Science journalist Brian Switek, who blogs for Wired magazine, covered the research of SMU vertebrate paleontologist Louis L. Jacobs and the infamous Bone Wars of the late 1800s.

The Bone Wars was a flurry of fossil speculation across the American West that escalated into a high-profile national feud. Drawn into the spectacle were two scientists from the Lone Star State, geologist Robert T. Hill, now acclaimed as the Father of Texas Geology, and naturalist Jacob Boll, who made many of the state’s earliest fossil discoveries.

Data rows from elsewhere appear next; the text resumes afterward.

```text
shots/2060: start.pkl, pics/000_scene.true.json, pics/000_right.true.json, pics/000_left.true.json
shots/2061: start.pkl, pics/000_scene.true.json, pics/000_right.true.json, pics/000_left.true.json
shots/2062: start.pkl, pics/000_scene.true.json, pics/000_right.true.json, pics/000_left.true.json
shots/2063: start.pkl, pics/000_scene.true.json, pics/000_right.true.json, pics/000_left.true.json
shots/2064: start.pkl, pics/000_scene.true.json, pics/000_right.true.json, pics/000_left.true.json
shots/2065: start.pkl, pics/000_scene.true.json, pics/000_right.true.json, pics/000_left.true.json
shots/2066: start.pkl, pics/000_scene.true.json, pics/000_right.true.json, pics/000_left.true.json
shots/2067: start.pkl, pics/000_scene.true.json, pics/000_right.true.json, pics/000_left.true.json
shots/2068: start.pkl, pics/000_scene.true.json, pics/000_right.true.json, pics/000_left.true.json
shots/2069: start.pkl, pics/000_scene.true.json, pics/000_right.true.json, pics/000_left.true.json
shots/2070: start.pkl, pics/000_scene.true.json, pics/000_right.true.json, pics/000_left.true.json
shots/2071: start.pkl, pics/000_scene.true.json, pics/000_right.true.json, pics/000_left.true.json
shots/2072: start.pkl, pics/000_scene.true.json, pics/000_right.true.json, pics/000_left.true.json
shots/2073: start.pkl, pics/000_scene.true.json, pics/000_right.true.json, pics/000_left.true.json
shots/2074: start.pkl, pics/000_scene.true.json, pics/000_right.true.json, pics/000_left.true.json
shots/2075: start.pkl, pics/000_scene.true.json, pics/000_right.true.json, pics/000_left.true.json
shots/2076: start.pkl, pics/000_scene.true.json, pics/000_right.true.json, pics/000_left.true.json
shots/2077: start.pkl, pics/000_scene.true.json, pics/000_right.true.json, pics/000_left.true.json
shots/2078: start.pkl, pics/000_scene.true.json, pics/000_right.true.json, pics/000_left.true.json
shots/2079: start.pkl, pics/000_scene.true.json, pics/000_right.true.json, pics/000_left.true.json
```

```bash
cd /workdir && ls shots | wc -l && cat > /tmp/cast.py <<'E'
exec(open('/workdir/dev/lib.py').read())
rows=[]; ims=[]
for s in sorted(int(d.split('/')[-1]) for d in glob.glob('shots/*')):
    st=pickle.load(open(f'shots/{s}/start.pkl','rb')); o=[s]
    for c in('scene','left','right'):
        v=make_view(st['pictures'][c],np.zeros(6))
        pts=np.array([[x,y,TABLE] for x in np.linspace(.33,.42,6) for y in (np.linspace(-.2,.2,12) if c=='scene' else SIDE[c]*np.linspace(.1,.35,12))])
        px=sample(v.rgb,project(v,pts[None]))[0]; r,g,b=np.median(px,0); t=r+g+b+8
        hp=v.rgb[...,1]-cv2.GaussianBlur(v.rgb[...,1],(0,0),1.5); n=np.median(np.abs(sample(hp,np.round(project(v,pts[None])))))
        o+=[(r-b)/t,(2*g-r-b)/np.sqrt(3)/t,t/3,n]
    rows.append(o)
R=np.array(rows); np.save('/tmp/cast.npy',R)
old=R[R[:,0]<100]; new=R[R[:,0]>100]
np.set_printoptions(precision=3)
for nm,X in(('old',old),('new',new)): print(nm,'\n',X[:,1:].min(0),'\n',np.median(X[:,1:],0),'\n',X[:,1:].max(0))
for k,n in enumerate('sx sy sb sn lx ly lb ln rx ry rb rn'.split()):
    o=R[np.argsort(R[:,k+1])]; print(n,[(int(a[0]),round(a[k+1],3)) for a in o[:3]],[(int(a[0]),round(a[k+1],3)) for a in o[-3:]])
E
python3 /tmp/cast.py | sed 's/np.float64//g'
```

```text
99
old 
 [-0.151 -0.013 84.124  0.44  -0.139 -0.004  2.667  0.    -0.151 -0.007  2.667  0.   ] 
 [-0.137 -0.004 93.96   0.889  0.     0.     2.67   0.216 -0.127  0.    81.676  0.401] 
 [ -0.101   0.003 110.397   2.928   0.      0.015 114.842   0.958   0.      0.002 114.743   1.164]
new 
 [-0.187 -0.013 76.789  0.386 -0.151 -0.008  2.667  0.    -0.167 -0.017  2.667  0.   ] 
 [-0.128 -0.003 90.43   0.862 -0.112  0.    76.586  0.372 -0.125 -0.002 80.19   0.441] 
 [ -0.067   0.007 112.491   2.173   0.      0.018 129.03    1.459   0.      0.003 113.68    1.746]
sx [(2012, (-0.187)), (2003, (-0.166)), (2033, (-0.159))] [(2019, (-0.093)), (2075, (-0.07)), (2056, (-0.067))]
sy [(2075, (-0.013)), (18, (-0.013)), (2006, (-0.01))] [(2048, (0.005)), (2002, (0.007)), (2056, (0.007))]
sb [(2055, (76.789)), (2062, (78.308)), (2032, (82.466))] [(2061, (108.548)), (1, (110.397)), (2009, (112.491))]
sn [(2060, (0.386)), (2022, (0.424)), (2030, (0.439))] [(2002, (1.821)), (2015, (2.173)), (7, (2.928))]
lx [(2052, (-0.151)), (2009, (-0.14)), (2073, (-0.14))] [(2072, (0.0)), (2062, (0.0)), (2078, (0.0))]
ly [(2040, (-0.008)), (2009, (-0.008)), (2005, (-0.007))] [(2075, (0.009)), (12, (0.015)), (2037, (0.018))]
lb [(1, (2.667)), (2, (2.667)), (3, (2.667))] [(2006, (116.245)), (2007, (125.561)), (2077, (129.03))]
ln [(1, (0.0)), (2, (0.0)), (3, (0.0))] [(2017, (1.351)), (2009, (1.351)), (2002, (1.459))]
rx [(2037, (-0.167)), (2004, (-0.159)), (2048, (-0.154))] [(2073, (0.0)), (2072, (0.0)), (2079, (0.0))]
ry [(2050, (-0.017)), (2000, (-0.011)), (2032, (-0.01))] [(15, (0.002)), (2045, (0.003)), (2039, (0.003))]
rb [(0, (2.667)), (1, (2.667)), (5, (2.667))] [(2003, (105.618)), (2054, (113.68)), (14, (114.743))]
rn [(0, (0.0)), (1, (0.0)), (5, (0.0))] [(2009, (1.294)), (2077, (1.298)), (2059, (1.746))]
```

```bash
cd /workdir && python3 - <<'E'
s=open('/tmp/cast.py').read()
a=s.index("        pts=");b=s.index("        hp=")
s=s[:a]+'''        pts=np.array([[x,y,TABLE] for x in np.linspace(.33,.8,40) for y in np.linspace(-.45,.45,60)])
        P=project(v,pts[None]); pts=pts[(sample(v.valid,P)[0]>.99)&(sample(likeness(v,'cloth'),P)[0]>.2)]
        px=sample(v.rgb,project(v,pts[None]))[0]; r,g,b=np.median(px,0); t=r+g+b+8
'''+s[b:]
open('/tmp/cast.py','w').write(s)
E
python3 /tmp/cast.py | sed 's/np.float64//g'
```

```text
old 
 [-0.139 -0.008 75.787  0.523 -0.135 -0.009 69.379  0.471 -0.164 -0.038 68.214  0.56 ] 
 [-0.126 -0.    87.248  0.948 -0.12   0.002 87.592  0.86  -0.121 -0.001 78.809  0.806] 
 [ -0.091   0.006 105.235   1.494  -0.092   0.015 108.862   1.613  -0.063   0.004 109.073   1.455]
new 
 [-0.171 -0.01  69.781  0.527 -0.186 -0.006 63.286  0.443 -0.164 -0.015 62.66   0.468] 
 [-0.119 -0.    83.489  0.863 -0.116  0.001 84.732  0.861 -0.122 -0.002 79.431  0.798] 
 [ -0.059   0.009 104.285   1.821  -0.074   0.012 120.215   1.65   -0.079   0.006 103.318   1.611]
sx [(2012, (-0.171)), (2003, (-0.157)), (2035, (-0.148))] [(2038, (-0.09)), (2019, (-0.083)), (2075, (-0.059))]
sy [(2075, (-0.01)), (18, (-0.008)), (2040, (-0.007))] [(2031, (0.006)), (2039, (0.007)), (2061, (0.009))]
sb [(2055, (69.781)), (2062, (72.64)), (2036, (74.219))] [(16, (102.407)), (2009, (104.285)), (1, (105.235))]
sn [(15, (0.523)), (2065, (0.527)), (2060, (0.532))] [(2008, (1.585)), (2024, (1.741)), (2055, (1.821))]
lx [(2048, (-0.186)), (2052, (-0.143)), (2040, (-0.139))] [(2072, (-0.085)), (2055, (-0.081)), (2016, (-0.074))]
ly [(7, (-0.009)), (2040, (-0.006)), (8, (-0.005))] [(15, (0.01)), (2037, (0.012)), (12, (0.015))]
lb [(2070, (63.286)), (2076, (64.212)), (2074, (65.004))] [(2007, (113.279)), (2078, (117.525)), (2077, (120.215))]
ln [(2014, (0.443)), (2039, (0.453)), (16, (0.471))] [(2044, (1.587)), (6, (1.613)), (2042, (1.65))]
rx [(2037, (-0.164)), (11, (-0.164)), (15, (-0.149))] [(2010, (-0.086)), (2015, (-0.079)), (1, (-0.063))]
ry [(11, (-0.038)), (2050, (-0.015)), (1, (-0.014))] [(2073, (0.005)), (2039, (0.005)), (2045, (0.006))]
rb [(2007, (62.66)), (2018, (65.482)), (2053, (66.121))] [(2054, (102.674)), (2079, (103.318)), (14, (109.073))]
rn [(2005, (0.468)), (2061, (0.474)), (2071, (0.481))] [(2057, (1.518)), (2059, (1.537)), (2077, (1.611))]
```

Hill and Boll had supporting roles in the Bone Wars through their work for one of the feud’s antagonists, Edward Drinker Cope, according to Jacobs’ new study.

See an SMU video and press release about the research, “Texas frontier scientists who uncovered state’s fossil history had role in epic Bone Wars.”

A professor in Dedman College‘s Roy M. Huffington Department of Earth Sciences, Jacobs joined SMU’s faculty in 1983.

Currently his field projects include work in Mongolia and Angola. His book, “Lone Star Dinosaurs” (1999, Texas A&M University Press) was the basis of an exhibit at the Fort Worth Museum of Science and History that traveled the state. He consulted on the new exhibit, Mysteries of the Texas Dinosaurs, which opened in 2009.

Read the full story.

EXCERPT:

By Brian Switek
Wired

No episode in the history of American paleontology has been as discussed, and celebrated, as the Bone Wars of the late 19th century. This contentious scientific showdown, played out during the days of the Wild West, set the foundation for fossil studies in North America, and introduced naturalists and the public alike to magnificent creatures such as Diplodocus, Uintatherium, and Dimetrodon (to pick just three of dozens).

The main figures during this controversial episode were friends-turned-rivals E.D. Cope and O.C. Marsh. Both were experienced in the field, but, especially as they cemented their credentials as America’s leading paleontologists, both men increasingly relied on field assistants and a network of scientific connections to keep fossils flowing to their east coast labs.